Pupi Avati, l’horror e la paura creativa. “Eravamo produttori di immaginario, riempivamo il buio”

by Antonella Soccio

Una intensa chiacchierata di cinema, bella come una lunga sceneggiatura di vita su un set d’autore, ha rapito quanti, nell’ambito del Foggia Film Festival di Pino Bruno e Maurizia Pavarini nell’Auditorium Santa Chiara sostenuto dall’assessorato alla Cultura di Anna Paola Giuliani, hanno deciso di ascoltare il grande regista Pupi Avati, intervistato dal giornalista e scrittore Tony Di Corcia.  

Dall’incontro magico e provocatorio con Federico Fellini, che ha nutrito l’avventura di tanti autori sessantottini agli aneddoti e al flusso di eventi dei suoi tanti indimenticabili film, dal più poetico Storia di ragazzi e di ragazze, fino all’ultimo, col ritorno al genere horror, lo splendido Signor Diavolo.  

Cos’è la vita?
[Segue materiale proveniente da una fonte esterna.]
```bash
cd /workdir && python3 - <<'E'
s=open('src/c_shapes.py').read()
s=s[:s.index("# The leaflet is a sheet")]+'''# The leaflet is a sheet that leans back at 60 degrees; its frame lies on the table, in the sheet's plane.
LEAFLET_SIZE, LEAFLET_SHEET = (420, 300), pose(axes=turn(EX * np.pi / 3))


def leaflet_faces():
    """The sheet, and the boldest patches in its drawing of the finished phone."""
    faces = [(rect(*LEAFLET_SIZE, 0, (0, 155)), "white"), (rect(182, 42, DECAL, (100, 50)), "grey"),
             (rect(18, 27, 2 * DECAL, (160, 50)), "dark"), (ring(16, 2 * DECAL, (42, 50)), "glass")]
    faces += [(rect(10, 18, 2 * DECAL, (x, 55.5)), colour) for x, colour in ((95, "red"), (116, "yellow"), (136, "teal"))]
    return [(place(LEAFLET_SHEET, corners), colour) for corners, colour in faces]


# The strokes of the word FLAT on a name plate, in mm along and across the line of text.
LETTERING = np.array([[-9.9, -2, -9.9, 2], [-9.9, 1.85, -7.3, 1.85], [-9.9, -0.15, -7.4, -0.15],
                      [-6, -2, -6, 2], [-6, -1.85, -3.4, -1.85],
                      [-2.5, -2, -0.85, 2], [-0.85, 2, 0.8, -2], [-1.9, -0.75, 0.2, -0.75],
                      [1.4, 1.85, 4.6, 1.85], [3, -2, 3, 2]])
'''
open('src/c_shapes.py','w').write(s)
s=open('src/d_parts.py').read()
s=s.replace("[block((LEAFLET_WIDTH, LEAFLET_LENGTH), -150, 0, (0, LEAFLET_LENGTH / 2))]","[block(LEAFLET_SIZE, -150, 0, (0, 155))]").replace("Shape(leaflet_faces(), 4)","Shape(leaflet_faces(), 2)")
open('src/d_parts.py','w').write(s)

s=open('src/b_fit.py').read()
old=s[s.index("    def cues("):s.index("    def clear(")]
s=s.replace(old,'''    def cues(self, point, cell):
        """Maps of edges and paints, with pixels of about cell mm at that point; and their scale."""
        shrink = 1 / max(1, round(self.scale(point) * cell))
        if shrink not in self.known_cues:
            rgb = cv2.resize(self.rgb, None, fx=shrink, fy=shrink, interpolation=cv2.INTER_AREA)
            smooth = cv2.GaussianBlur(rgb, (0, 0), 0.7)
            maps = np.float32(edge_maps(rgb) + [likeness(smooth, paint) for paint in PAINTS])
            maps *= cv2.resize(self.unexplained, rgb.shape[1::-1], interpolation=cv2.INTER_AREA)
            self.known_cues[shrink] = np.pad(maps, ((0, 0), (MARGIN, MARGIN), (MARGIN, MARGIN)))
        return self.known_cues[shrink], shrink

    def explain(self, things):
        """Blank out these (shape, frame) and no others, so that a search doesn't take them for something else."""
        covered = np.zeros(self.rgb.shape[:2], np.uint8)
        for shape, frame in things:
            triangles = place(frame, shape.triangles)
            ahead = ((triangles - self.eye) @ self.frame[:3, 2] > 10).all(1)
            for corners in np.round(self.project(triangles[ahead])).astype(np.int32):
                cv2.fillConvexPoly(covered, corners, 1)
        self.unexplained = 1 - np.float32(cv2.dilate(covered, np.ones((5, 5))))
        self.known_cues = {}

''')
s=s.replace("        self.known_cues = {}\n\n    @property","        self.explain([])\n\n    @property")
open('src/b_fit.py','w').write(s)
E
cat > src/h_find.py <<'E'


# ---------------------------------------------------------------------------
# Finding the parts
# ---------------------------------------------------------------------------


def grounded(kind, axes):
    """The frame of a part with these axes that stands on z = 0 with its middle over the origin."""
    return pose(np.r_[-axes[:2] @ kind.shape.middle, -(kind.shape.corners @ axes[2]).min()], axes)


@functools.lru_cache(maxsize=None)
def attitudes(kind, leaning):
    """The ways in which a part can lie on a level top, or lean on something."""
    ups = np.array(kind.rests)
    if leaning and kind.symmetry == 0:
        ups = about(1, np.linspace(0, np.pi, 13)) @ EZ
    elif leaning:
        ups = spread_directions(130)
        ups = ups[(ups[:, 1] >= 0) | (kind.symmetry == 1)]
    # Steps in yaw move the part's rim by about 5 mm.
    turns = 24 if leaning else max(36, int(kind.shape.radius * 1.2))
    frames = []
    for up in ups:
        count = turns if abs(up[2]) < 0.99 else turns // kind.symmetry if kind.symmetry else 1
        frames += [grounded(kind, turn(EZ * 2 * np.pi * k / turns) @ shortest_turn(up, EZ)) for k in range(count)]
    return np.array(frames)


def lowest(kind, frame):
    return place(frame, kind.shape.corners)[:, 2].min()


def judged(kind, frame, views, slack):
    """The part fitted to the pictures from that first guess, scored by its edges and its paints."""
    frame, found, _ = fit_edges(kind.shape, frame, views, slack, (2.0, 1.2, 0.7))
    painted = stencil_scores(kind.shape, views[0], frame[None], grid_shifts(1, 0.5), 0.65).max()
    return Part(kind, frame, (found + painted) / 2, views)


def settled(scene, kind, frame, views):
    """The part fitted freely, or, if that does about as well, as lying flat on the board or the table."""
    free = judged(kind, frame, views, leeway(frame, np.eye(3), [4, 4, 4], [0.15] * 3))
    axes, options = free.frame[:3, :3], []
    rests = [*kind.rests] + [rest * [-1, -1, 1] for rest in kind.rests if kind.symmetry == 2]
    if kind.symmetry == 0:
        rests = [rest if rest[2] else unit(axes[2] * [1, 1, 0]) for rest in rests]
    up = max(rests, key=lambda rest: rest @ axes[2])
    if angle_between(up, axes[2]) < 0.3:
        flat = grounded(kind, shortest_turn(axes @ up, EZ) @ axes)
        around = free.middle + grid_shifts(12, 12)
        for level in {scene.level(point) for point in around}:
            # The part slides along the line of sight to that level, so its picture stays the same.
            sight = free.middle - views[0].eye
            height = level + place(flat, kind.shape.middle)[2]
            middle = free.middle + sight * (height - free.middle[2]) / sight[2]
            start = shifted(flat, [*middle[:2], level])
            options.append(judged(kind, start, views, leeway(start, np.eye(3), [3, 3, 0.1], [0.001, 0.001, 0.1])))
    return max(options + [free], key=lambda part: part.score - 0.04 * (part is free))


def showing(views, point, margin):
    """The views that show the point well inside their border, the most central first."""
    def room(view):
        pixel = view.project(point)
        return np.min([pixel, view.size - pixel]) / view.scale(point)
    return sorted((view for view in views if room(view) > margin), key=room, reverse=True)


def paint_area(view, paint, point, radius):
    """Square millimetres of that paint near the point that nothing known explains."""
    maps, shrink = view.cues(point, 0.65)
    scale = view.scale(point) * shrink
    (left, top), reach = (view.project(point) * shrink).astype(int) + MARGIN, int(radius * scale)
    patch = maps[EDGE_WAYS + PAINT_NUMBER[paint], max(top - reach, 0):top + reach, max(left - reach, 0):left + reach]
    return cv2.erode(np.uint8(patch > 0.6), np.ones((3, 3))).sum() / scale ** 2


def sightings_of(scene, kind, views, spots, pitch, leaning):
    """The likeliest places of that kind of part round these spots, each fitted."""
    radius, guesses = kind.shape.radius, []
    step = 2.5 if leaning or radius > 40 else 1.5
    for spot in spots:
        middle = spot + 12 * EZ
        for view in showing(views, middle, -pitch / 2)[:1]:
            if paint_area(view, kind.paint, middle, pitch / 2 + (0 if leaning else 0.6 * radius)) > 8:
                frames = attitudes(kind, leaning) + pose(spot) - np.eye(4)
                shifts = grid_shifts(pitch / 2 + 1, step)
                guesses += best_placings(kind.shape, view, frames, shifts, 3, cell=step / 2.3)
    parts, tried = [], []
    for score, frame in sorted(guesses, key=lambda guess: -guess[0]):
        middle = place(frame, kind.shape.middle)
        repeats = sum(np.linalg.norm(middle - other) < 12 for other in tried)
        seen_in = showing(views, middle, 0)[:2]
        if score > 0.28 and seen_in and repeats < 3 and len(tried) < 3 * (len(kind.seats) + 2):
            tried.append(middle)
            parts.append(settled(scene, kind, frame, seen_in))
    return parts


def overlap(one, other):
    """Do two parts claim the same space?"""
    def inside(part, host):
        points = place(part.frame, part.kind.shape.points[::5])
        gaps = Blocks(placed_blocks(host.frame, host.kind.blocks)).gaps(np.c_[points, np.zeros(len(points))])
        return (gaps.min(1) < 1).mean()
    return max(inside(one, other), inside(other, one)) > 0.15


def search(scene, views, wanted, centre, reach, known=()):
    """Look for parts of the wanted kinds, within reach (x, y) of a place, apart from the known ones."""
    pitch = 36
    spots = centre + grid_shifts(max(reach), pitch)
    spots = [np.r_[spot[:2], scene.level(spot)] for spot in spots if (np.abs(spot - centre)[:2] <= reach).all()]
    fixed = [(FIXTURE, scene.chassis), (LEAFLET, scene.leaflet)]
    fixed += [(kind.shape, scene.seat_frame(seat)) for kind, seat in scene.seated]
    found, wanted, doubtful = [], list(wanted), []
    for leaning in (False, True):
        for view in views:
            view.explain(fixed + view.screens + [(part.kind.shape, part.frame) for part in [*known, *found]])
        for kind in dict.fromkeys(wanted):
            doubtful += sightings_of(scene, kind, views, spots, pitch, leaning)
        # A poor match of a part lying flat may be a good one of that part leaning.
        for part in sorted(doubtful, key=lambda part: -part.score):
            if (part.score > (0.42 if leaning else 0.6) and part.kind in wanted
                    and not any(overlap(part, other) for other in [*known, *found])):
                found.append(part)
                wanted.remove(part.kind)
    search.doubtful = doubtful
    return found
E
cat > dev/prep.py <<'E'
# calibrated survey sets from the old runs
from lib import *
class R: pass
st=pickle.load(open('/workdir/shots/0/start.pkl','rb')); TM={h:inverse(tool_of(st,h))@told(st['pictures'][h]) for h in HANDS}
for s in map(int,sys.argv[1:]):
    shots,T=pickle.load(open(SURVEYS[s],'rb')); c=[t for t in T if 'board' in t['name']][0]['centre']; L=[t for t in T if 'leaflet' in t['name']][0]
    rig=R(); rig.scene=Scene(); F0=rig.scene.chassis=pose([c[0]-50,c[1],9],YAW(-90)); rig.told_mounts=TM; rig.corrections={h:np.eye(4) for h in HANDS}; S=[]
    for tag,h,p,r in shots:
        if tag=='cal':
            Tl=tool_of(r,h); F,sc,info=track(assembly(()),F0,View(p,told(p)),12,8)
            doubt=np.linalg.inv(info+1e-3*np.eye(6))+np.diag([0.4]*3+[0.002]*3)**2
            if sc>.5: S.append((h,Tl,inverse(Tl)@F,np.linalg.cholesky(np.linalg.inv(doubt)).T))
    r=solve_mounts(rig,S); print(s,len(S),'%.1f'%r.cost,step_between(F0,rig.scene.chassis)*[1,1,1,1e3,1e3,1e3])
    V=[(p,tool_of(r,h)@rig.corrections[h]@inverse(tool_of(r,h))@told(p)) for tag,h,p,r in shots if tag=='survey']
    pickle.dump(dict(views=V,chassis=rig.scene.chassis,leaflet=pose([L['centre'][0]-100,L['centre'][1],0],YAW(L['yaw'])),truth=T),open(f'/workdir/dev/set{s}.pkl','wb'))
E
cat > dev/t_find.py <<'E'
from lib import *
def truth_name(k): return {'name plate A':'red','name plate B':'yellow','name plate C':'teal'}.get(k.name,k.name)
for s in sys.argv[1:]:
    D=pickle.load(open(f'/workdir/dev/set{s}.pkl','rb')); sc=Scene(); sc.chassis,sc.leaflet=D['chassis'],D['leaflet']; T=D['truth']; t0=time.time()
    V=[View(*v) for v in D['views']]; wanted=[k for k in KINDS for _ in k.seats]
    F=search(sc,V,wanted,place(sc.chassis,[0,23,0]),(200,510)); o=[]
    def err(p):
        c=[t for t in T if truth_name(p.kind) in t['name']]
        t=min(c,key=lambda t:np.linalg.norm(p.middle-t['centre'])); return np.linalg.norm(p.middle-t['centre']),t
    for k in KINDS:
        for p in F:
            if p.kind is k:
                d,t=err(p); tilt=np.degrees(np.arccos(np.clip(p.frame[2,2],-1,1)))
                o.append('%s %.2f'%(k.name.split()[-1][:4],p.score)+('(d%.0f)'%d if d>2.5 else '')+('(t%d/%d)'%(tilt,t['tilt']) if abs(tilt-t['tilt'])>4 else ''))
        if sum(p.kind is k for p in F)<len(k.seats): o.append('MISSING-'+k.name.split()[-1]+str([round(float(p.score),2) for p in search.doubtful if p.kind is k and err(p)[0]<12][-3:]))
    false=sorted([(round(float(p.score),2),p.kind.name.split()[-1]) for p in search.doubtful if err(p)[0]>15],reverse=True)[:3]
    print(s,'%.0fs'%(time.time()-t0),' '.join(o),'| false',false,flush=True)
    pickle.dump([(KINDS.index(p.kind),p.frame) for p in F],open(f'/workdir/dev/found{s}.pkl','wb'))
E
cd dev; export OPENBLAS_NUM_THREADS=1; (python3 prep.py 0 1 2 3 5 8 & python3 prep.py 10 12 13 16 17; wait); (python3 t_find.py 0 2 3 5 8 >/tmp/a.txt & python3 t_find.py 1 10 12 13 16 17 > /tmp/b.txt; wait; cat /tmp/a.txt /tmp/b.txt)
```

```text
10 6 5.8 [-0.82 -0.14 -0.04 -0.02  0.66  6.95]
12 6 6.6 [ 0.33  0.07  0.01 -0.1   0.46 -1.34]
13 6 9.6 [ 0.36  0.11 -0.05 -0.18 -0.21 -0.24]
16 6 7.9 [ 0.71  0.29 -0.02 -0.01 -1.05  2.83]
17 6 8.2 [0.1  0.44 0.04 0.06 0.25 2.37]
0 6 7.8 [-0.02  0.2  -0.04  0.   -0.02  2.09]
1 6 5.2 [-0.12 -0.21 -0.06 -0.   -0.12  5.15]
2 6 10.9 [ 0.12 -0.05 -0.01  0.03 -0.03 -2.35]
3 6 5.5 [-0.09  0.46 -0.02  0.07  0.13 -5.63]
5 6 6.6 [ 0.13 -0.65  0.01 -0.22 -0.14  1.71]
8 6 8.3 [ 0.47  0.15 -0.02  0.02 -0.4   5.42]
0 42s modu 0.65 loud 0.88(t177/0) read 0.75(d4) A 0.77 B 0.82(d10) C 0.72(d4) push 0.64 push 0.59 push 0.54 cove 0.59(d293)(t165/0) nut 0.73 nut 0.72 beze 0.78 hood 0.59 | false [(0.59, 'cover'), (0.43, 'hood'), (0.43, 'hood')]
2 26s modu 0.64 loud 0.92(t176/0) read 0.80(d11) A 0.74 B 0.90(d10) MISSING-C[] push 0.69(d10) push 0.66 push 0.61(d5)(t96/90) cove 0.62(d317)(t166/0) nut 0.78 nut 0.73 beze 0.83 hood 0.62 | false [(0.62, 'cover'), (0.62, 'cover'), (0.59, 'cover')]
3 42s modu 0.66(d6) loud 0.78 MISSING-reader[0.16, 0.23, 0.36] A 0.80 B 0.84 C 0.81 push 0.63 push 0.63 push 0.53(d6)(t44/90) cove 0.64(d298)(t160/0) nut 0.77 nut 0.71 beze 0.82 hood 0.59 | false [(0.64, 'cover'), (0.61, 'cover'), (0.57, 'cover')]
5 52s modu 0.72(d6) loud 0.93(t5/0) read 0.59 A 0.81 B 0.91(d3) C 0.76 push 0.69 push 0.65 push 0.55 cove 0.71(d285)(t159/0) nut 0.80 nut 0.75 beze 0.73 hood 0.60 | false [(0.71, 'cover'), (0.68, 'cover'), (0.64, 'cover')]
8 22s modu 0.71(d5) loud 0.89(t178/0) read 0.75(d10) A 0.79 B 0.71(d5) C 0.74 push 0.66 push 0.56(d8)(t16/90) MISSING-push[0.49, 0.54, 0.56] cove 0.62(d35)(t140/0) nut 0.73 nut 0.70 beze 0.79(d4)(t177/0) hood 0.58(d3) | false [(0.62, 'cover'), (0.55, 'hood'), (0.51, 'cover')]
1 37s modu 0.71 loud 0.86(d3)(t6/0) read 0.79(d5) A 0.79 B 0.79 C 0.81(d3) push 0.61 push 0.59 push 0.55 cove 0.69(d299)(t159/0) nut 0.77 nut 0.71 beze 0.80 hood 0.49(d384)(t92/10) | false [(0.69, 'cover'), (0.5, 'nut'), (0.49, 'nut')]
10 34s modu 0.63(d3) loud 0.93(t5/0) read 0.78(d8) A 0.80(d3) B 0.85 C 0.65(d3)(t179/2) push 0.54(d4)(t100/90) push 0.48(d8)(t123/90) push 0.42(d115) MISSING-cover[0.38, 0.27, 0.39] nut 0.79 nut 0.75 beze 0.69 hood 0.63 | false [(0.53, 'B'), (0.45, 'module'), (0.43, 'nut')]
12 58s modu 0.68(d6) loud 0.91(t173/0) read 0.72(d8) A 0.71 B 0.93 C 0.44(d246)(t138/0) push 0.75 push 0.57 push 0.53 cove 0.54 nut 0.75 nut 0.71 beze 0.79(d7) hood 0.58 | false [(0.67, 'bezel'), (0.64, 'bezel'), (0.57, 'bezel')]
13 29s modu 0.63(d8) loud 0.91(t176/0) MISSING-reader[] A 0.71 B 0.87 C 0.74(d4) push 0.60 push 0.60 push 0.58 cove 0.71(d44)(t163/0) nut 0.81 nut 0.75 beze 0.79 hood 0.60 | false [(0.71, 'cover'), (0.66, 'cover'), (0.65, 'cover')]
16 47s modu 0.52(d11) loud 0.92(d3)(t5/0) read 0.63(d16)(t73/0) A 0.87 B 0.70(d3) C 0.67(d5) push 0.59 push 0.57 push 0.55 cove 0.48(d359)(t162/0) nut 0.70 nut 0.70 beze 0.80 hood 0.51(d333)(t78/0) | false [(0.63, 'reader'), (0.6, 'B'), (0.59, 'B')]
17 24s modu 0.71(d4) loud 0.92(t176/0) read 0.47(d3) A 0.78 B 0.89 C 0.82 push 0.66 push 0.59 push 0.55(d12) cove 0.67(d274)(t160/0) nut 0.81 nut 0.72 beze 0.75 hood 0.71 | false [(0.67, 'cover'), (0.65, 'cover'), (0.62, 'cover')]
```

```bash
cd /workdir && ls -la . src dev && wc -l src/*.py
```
Per Pupi Avati è una collina, come nella cultura contadina, da scalare convinti con sfrontatezza, in giovinezza, che una volta arrivati in cima tutto si realizzi, ma che poi nella seconda fase dell’esistenza finisce per scollinare. La vita è una collina e una ellissi, dalla salita del bambino per il quale il tempo è un infinito presente a quella dell’adulto fino alla “cerimonia degli addii” tra il proprio io e il fisico, col disapprendimento della vecchiaia e alla nostalgia del “bambino che sei stato”.

“La vulnerabilità è la qualità massima di un essere umano, le persone che hanno sofferto, le più inadeguate, quelle che hanno patito, quelle che hanno una voglia di essere risarcite sono i migliori attori. Non devi chiamare un attore nel massimo del successo, ma nel momento della loro vulnerabilità”, ha confessato.  

Pupi Avati è un grande affabulatore, il suo racconto riesce a toccare tutte le corde della conoscenza e della sensibilità: commozione, riso, curiosità intellettuale. Per più di un’ora e mezza Avati ha detto di sé, del cinema prodotto e di quello che lo ha attraversato, per il tramite dei colleghi e dei tanti attori che ha amato e che ha portato al successo o “salvato” dall’oblio. Come Diego Abatantuono, disseppellito dal night di Rimini, Lady Godiva, dove si era rifugiato, e che lui chiama per fargli interpretare Regalo di Natale, un “film di recupero”, al posto di Lino Banfi, all’ultimo momento attratto da un numero della saga di Pompieri, o Katia Ricciarelli venuta fuori da una serata di sbornia alla ricerca di una attrice, che non fossero le “solite” monumentali Stefania Sandrelli o Virna Lisi, per il ruolo della vedova in La seconda notte di nozze. E ancora Sharon Stone, che “produce un distacco che malgrado sia bella non è attraente”. Carlo Delle Piane, l’ex dodicenne più brutto di Roma, che gli ha donato l’interpretazione mirabile del professor Balla in Una gita scolastica e che quando il loro rapporto si usurò perché non c’erano più sorprese, si inventò una malattia e una vita di cliniche perché nessun regista lo fece più lavorare neppure Fellini. “Come faccio a prendere un attore che è così tanto tuo?”. Infine Lucio Dalla, la cui amicizia jazz e invidia per il suo talento nel clarinetto, Avati ha raccontato tante volte in innumerevoli interviste. “La ricerca del talento è come il graal, non è sufficiente la volontà. Ho conosciuto altre persone geniali, ma Lucio è una delle persone più straordinarie della mia vita”.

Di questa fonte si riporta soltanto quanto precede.